U.S. Consumers Facing Highest Gasoline Prices in at Least Nine Years
President Joe Biden’s war on fossil fuels continues to drive surging oil prices, which are approaching $100 a barrel and will cause American consumers to pay the highest price for gasoline at the pump in at least nine years.
The left-wing media is trying to blame inflation and rising gasoline prices on Russian dictator Vladimir Putin’s aggression toward neighboring Ukraine and cited the recent spike in Brent crude oil at $99.50.

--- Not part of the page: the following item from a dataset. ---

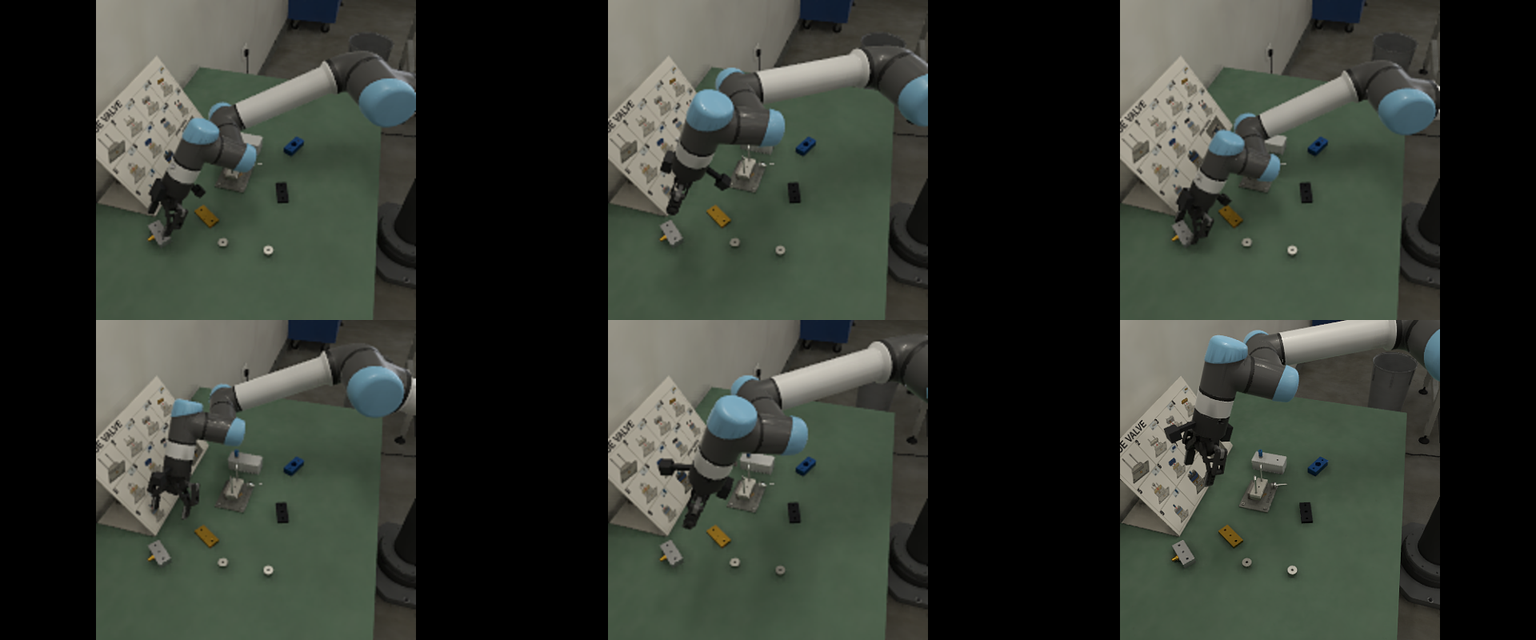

Marketwatch followed that narrative in covering soaring oil prices, including a remark from Brian Milne, editor and product manager at the DTN website, “ensuring American motorists will be paying more for gasoline at the pump. Unless we see a quick resolution, Brent crude will push past $100 a barrel, sending U.S. gasoline prices to $3.75 a gallon by early March.”
Marketwatch’s report continued:
Retail gasoline prices were already on the move, with the average national price for regular unleaded at $3.541 a gallon Tuesday morning, according to travel and navigation app GasBuddy. They’re up 2.1 cents from Sunday, and up nearly 21 cents from a month ago. Prices stand at their highest since the summer of 2014, GasBuddy data show. A move to $3.75 or more would lift the per-gallon cost to the highest since about March 2013.
For each $1 a barrel rise in oil prices, the national average gasoline price rises around 1.5 cents a gallon, given base prices of $90 a barrel for U.S. benchmark West Texas Intermediate crude, and $3.65 a gallon for gasoline, says Patrick De Haan, head of petroleum analysis at GasBuddy. If oil spikes by $5 a barrel during a single trading session, for example, motorists would generally start paying for it in as little as 72 hours, with that move fully passed on in seven to 12 days, he says.
When oil prices climbed to $100 back in 2014, gasoline prices were “consistently” in the upper $3 range, from $3.50 to $3.85, says De Haan. Gasoline prices on average peaked at a record $4.10 a gallon in 2008, when oil hit $147 a barrel, he says, but oil didn’t stay high for long.
The Marketwatch report said oil supply disruptions “would be key to the outlook for gasoline,” without reporting on how Biden has tried to shut down as much domestic production of oil as he possibly can, including shuttering the Keystone Pipeline and trying to end oil exploration and production on public land.
The report also notes that OPEC, including the biggest producer, Saudi Arabia, is not responding to Biden’s repeated request for more production abroad.
And as another global oil provider Russia, which is part of OPEC+, could retaliate for the imposition of sanctions.
It’s a “perilous situation that could have a major effect on U.S. motorists and amongst the most dire in recent memory in terms of potential outcome being negative,” De Haan said, adding this could mean a national average gas price at $5 a gallon.